The biopic turns its topic’s independence and idiosyncrasies into the stuff of bland abstract.
The present of Bob Dylan’s music is to make the world appear weirder, or relatively to disclose the world to be as unusual because it actually is. He sings of life as a circulate of jumbled-up indicators and sensations, some actual and a few not, carrying which means past phrases. Even at his most strident, he wheezes out an anti-narrative: Thou shalt not simplify, classify, categorize.
A Full Unknown, James Mangold’s biopic centered on the bard’s early profession, understands this—and betrays it. The movie portrays Dylan as a prophet bringing independence and idiosyncrasy to a world of rule-enforcers and followers. Timothée Chalamet does glorious work hanging Dylan’s steadiness of unworldliness and humanity. But no film about unconventionality ought to be as blandly standard as this one is.
The issue begins on the degree of conception. Mangold has chosen to look at probably the most chewed-over chapters of Dylan’s profession: his early days within the New York Metropolis people scene, starting in 1961 and main as much as the 1965 Newport People Competition, when he shocked acoustic-guitar purists by going electrical. Newsie cap on his head, Dylan blows into Greenwich Village on the movie’s begin, gigs round, and shortly wins the admiration of his idols—Woody Guthrie, Pete Seeger, Johnny Money—in addition to of the scene’s rising star, Joan Baez. Rebel brings acclaim, which brings public expectations, which brings extra rebel: a cycle that’s true to Dylan’s life, but in addition that of many earlier iconoclasts portrayed on movie.

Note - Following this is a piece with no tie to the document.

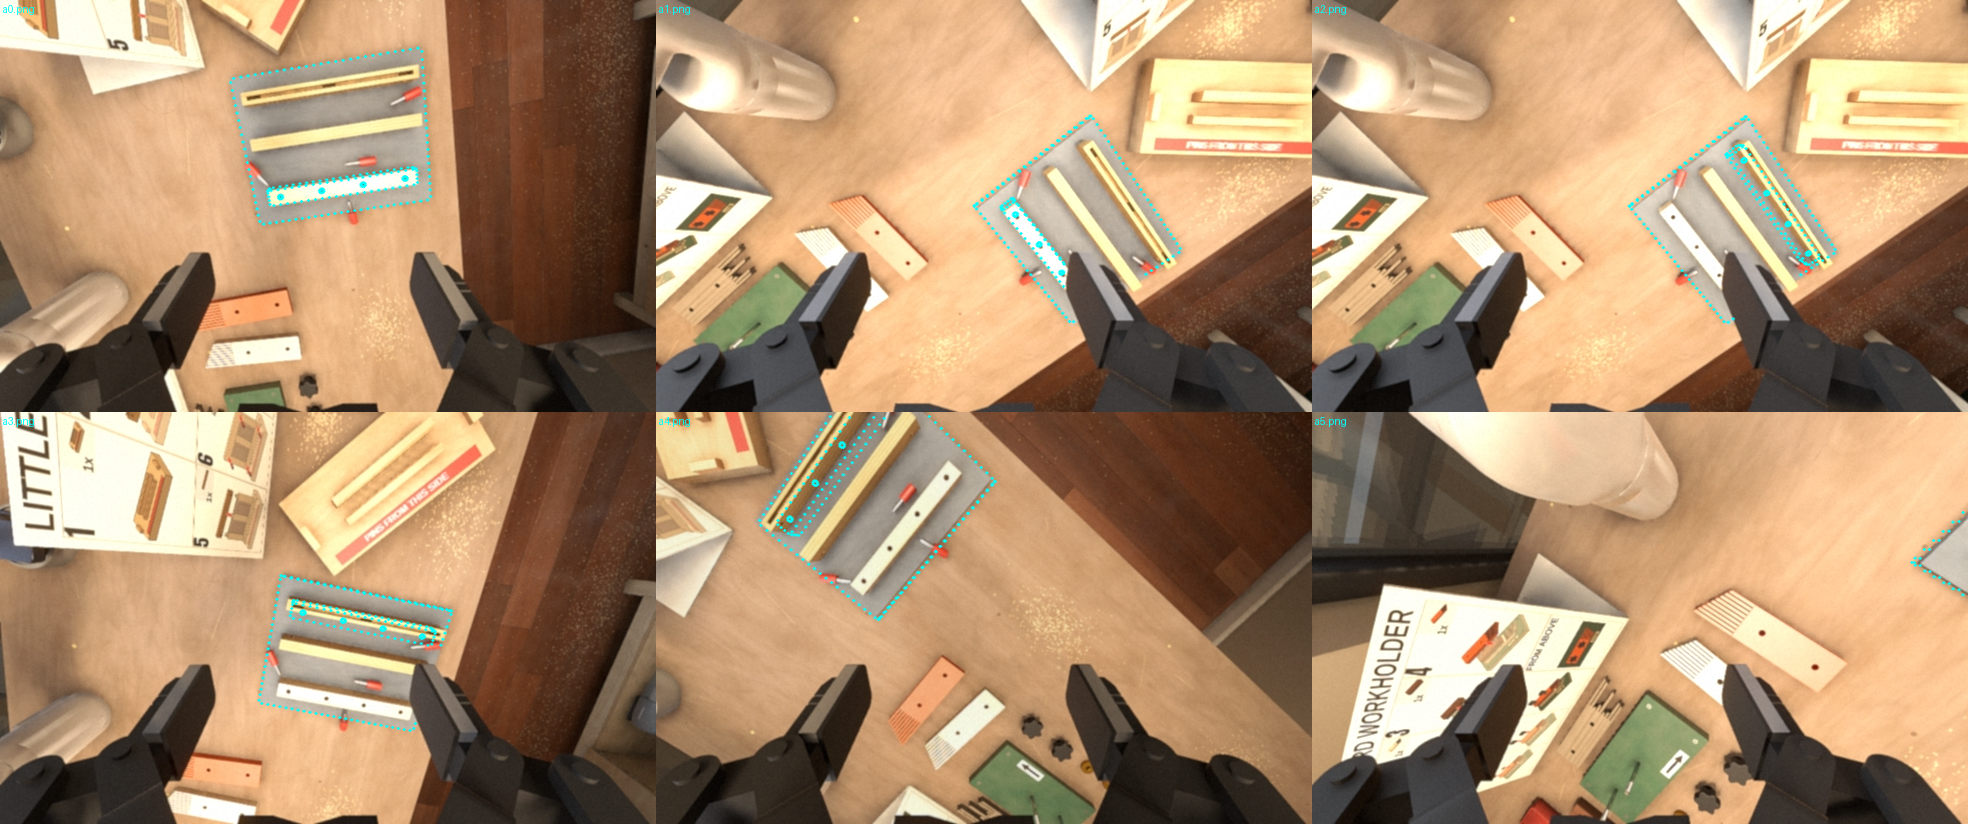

Mangold is aware of the foundations of biopics effectively; his 2005 Money exploration, Stroll the Line, set the trendy template for methods to bend a posh particular person’s life right into a satisfying arc. Right here, the director and his co-writer, Jay Cocks, diverge from the template in a single intriguing manner. Dylan’s behavior of mendacity and misdirection has made the query of who the person born Robert Zimmerman actually is, and why precisely he does what he does, one in every of music’s enduring mysteries. Reasonably than attempt to crack the case with backstory offering psychological trigger and impact, A Full Unknown simply lets Dylan be … unknown. When he tells Baez that he was once a carnie, she exasperatedly replies that he’s stuffed with it. He could be. However he’s dwelling out an concept that he professes in a key little bit of dialogue: To succeed onstage, you must encourage the identical fascination as a freak present.
Chalamet does simply that. He performs Dylan with heavy-lidded stillness, making him appear perpetually on the verge of dozing off, mumbling as if in a dream. The movie overflows with efficiency scenes during which Chalamet captures Dylan’s managed erraticism, singing in a manner that spins people conventions right into a galactic spiral of feeling. The actual-life Dylan of the Sixties was a bit lighter and funnier than the solemn determine Chalamet cuts, however his prankster soul flashes by means of often, comparable to when he publicizes himself to be God after which breaks into a smile. And although Dylan himself had some enter within the film, Chalamet doesn’t uninteresting the artist’s merciless edge; at one level, with glassy anger in his eyes, he tells Baez her songs are fairly like work in a dentist’s workplace.
Sadly, the remainder of the film has that very same antiseptic high quality that Dylan stood in opposition to. New York appears to be like as stagey and cheerful as an amusement park. Dylan’s romance with Sylvie Russo—a fictionalized model of his real-life girlfriend Suze Rotolo, performed by Elle Fanning—principally appears to exist to present trivia about Dylan’s love songs. Historic giants are sketched in 2-D: Ed Norton’s Seeger is a delicate idealist with a touch of crafty; Monica Barbaro’s Baez is all confidence apart from when she’s all insecurity. Most irritating are the groan-worthy winks to the viewers. “Watch out on that factor!” Seeger admonishes as Dylan rides his motorbike, a number of years earlier than the singer’s career-altering, still-mysterious crash of 1966.
Because of Chalamet’s efficiency, the movie’s hokiness isn’t completely deadly to the viewing expertise. But when A Full Unknown is Hollywood’s grand, Oscar-baiting summation of Dylan’s legacy, then the implication is unhappy: Even when making an attempt to rejoice originality, the leisure business insists on predictability. The movie needn’t be an art-house riddle—Todd Haynes already took that method to Dylan in 2007 with I’m Not There—however a shaggier, extra naturalistic model would have higher suited its topic. The movie does convey one true thought, at the least: Worshipping an artist is totally different from listening to what they need to say.